Population (2026-01-01)
- • Total: 103
- • Density: 1.26/km^{2} (3.27/sq mi)
- Time zone: UTC+1 (CET)
- • Summer (DST): UTC+2 (CEST)
- Postal code: 341 92
- Website: www.sumavanet.cz/modrava/

= Modrava =

Modrava (Mader) is a municipality and village in Klatovy District in the Plzeň Region of the Czech Republic. It has about 100 inhabitants.

==Administrative division==
Modrava consists of two municipal parts (in brackets population according to the 2021 census):
- Modrava (56)
- Filipova Huť (33)

==Geography==
Modrava is located about 44 km south of Klatovy and 78 km south of Plzeň, on the border with Germany. It lies in the Bohemian Forest and within the Šumava National Park. The highest point of the municipality and the entire Plzeň Region is the mountain Velká Mokrůvka at 1370 m above sea level. The Vydra River, which forms the Otava River after the confluence with the Křemelná, originates here.

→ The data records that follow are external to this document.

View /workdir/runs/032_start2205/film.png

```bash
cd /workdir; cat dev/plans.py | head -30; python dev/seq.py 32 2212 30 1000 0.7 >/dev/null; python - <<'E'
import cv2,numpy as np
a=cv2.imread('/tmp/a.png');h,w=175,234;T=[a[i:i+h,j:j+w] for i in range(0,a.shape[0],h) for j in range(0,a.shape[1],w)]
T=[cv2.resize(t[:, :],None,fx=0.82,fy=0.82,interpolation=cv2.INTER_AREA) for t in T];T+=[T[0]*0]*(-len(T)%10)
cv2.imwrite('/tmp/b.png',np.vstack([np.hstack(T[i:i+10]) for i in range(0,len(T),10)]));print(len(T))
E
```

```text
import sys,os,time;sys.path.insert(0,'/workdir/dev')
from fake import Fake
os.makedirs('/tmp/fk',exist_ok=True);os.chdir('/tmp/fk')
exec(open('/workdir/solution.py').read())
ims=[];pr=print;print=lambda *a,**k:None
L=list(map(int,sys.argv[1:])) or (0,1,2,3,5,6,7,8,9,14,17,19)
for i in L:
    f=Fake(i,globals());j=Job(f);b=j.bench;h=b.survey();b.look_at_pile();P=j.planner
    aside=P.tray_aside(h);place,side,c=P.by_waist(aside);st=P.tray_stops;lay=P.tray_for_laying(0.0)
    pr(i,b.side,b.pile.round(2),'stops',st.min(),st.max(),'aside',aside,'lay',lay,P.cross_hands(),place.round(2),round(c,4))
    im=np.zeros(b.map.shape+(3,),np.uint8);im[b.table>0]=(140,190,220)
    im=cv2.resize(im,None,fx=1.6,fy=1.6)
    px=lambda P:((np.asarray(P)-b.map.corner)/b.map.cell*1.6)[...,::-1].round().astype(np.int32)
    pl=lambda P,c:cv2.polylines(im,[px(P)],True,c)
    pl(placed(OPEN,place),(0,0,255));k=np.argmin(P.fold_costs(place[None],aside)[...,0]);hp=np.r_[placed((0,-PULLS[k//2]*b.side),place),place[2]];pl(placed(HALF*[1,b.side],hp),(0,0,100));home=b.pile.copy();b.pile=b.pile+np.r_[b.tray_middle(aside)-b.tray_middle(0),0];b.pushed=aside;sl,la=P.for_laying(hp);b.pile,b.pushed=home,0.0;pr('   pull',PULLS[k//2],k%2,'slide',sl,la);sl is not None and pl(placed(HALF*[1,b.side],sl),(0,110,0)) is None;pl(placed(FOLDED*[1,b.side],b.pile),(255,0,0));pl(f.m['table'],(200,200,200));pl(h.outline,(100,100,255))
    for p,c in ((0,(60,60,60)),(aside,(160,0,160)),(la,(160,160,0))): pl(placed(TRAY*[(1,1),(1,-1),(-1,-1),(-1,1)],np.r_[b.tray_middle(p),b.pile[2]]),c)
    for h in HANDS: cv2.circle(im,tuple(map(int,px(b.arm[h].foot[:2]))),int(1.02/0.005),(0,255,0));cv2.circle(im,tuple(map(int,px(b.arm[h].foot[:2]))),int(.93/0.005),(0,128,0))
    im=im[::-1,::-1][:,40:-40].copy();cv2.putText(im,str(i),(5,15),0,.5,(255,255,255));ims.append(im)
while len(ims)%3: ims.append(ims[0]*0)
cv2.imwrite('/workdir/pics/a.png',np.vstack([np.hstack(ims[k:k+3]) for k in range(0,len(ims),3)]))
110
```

The village of Filipova Huť is located at 1093 m above sea level, making it the highest Czech settlement.

==History==
The first written mention of Modrava is from 1614. From 1757, Modrava developed as a fishing and hunting settlement. Filipova Huť was founded in 1785 as a glass workers settlement and named after Count Philip Kinsky, but the glass factory did not prosper and the village became a lumber settlement. The area of Modrava and Filipova Huť was owned by the Kinsky family until 1799, when they sold it to the Schwarzenberg family.

==Transport==
There are no railways or major roads passing through the municipality.

==Sport==
In winter, Modrava is known for cross-country skiing. The main cross-country trail in the Bohemian Forest, the so-called Šumava Highway, runs through Modrava. During the summer, the municipality is popular for hiking and cycling.

==Sights==
A cultural monument is the Klostermann Hut. It was built by the Czech Tourist Club in 1924 according to the design by Bohuslav Fuchs and named after Karel Klostermann, a writer connected with the region.